How to better come to terms with the millennial mindset if you’re past the expiration date? Paul Andrew, as far as fashion sense is concerned, tried a personal recipe. “I’ve sort of ‘curated’ this design team of amazing millennials around me to help me understand what it means to be a man in the new decade,” he said. The peculiar way young guys address masculine archetypes was apparently revealing for Ferragamo’s creative director. It was an instrumental subtext for the Fall collection: “Millennials break down archetypal references, mixing them into new categories that defy categorization,” Andrew said. He identified six different alpha-male paradigms of masculinity: The businessman, sailor, surfer, race car driver, soldier and biker. These served as canvas to create new masculine style species, mixed together into a freeform hybrid. “Once upon a time, men identified more clearly with these categories,” said Andrew. “If a surfer wanted to go to Wall Street, he surely didn’t know what to wear. Today you might be easily wearing surfer-style pants with a tailored jacket.” Have Wall Street dress codes really loosened up so much?
Andrew and his young design crew must have had a lot of fun designing the collection. If you sum up a sailor + businessman archetype, what do you get? Answer: A perfectly tailored peacoat in the finest herringbone Scottish tweed. If you’d like to add a bit of your inner ’80s Cali surfer to the mix, you’ll wear a matching pair of oversized shorts over the trousers of an impeccably tailored pinstriped suit, a three-piece extravaganza fit for a new breed of businessman + ocean man. Or else, the soldier + surfer combo could result in a daring twist on the camouflage pattern, inspired by a Hawaiian shirt and reworked in military colors.

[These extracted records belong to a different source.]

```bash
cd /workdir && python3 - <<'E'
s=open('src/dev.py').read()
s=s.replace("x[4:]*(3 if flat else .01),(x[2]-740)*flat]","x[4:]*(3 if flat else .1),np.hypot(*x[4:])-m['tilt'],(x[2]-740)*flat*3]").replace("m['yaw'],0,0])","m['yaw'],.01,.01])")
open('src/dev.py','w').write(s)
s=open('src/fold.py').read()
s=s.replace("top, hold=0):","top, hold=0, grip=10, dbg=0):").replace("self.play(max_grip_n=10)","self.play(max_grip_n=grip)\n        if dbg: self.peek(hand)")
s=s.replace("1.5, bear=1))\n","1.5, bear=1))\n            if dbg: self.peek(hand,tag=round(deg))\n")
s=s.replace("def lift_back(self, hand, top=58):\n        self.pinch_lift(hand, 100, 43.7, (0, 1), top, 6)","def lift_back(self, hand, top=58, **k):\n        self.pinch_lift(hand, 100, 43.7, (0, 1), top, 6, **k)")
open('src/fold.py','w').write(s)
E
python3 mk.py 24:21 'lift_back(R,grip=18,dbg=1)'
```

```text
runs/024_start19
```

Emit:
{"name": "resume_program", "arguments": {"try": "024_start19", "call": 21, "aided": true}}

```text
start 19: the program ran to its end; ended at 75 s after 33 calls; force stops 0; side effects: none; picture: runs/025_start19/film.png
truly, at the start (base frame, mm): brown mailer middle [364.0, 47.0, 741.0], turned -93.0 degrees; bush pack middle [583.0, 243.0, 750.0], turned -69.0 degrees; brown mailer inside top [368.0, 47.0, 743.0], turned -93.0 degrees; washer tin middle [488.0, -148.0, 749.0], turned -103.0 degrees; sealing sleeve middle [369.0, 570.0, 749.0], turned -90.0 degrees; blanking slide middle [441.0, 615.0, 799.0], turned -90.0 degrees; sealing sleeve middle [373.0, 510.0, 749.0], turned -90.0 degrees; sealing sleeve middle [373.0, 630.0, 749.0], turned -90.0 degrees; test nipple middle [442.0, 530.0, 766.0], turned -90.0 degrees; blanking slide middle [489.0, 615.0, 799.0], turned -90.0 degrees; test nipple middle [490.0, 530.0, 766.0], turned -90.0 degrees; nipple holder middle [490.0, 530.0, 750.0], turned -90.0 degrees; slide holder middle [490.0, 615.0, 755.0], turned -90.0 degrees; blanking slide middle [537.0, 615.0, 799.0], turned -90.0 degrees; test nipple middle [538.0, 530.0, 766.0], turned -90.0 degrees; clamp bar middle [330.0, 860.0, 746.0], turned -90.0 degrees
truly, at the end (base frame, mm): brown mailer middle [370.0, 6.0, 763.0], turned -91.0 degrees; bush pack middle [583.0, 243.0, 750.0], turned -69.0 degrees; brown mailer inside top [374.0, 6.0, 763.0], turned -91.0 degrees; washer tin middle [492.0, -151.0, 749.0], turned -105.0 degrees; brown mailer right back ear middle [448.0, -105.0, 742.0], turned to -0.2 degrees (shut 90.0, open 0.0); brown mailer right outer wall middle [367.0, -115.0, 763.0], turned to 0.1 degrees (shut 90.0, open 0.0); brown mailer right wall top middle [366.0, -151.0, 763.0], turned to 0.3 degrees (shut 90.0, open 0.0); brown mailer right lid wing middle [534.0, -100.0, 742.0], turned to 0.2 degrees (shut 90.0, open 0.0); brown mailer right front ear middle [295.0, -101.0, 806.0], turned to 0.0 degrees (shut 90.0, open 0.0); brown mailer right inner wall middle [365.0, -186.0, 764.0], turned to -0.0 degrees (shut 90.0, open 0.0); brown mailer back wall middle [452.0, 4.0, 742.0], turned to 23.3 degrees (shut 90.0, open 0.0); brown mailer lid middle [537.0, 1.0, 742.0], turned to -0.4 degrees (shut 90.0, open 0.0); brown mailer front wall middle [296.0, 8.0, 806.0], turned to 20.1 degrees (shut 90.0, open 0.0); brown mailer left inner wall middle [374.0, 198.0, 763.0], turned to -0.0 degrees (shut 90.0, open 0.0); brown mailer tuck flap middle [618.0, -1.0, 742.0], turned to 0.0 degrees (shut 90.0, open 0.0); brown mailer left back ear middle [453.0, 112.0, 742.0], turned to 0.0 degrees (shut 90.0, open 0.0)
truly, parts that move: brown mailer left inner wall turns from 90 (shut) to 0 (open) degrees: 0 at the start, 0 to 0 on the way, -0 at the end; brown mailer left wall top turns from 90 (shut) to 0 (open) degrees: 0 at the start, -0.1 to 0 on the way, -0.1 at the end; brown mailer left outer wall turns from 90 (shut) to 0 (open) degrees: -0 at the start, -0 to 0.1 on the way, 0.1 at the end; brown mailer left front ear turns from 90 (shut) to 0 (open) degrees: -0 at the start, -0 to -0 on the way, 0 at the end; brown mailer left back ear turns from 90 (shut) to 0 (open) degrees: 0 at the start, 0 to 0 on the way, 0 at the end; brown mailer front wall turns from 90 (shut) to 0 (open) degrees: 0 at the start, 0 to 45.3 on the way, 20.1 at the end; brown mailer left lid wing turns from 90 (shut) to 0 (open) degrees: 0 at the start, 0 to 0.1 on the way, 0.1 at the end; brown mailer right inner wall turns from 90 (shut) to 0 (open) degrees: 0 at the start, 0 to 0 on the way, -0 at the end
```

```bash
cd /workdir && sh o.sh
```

The play on archetypes served the collection well; it seemed to energize it. There were plenty of great tailored pieces, re-proportioned and subtly inventive, yet retaining that elegant Ferragamo flair. Silhouettes were either slim, linear and slightly oversized, or more form fitted, with well-structured shoulders for impact. Sportswear was treated with the sophistication expected from the historical Florentine house’s high standards: Playing on archetypes or not, even millennials could (hopefully) be charmed by a new breed of old-school elegance.